Wednesday, November 25, 2009

False Either/Or Frame of Provider Refusal (Conscience Clause).

Columbia Law School hosted a debate on November 9 about conscience clauses (more accurately called provider refusals) in medicine. You can read the story here, but here's a clip that ends with a stunning quote from Steven Aden, senior legal council of Alliance Defense Fund that gets at the false-choice argument Catholic medical facilities and their defenders are asking the public to make:

The issue of conscience objections in the medical profession gained increased attention when the Bush Administration, in its final days, promulgated a provider refusal rule. It expanded the right of health care workers and institutions to refuse to provide medical care, counseling, and referrals for religious or moral reasons.
Kolbi-Molinas is co-counsel in a lawsuit challenging the regulation. “The ACLU believes an individual's—as opposed to an institution's—religious objection to the provision of certain health care services should be accommodated to the maximum possible extent, so long as patients' rights, including their right not to be discriminated against, are not compromised as a result,” she said.
“Whatever their religious or moral beliefs, health care professionals should ensure patients receive complete and accurate information, obtain appropriate referrals, and secure immediate care in an emergency.”
Reasonable delays in non-emergency situations—for example, having to wait at a pharmacy to receive emergency contraception while a pharmacist, who objects to the use of emergency contraception for religious reasons, gets another pharmacist to dispense the medication—are a reasonable accommodation of providers’ beliefs, Kolbi-Molinas said.
This controversy flared in New York in July, when a Catholic nurse sued Mount Sinai Medical Center for allegedly being forced to assist in a late-term abortion procedure. Aden, who is co-counsel in that case, found some common ground with Kolbi-Molinas regarding the conscience rights of individual providers. But he cautioned that health exception provisions are too broad and could threaten conscience rights.
Moreover, Aden said institutions, such as Catholic hospitals, were also entitled to conscience protections when it came to refusing to perform abortion procedures, and expressed concern for pharmacists who are pressured to provide emergency contraception against their beliefs.
"One in six Americans receives health care treatment at a Catholic hospital,” Aden said Are we really intent on risking the damage that would result to the health care system if Catholic providers pulled out of the market rather than violate their fundamental religious convictions?"
The US government, while allowing Catholic and other religious health care providers to maintain tax exempt status and to receive 50% of their funds from state and federal Medicare and Medicaid programs, permit these entities to dictate, according to religious doctrine, what services patients receive. The government has done little to protect patients rights.

"Pro-life" policies which restrict much more than abortion, including sterilizations, lesbian or unmarried women's fertility treatments, tubal ligations, end of life advance directives, contraceptives, and HIV and STD prevention, are imposed on 1 out of 5 patients in the US.

These "pro-life" entities are framing the argument as an either/or. Either you let us continue our restricted service of 20% of the population's health needs or you prepare for us to pull out of health care altogether. Groups like The MergerWatch Project have proven that compromises can be made.
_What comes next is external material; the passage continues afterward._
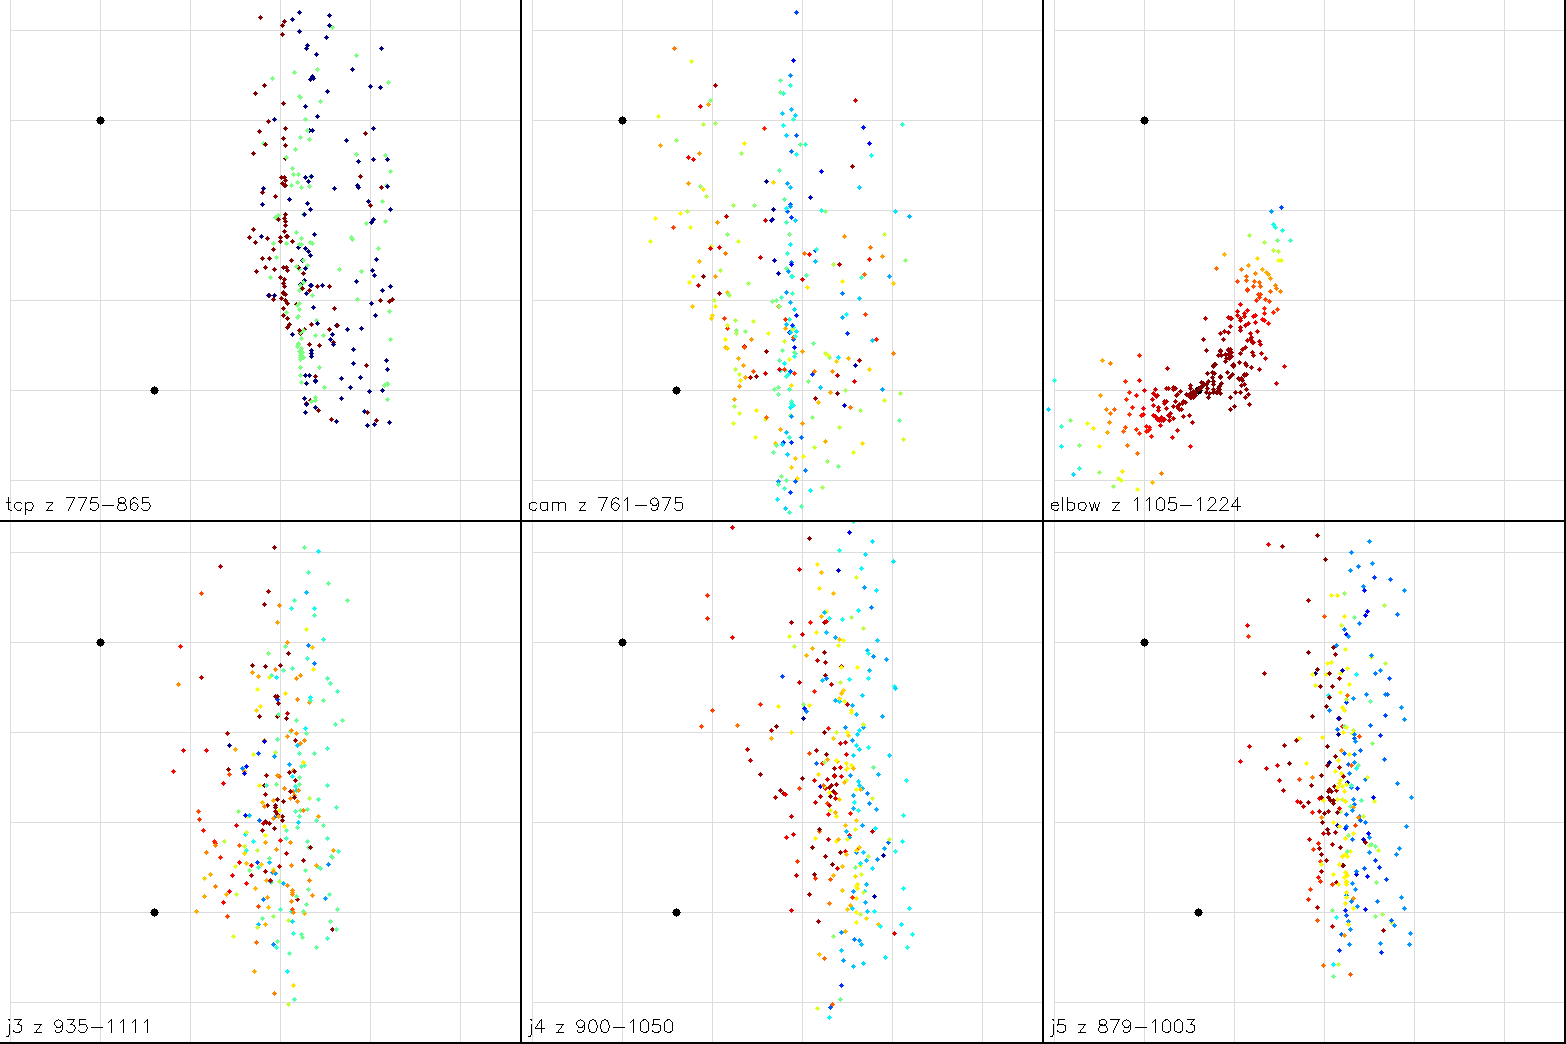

By mediating Catholic-secular hospital mergers, they work to prevent the erosion of informed consent, provider refusal of a patient's needs, and sole-provider hospitals from dictating to entire communities what health choices are available.

In other words, Catholic and other religious hospitals and health care networks are playing a game of no-compromise hardball. They refuse to make referrals, refuse to properly inform patients, refuse to honor patients' rights and refuse to address statistics regarding the benefits of the services they don't provide. They pretend they have the US population over a social services barrel when really they are working to impose their ideology on the country. It's a mission. The government should protect patients' rights, requiring these monopolizing organizations to compromise for the service of the public, tax exempt status, and informed consent, and forget the barrel.

Today CNN reported that the White House will address provider refusals (or conscience clauses) on Friday.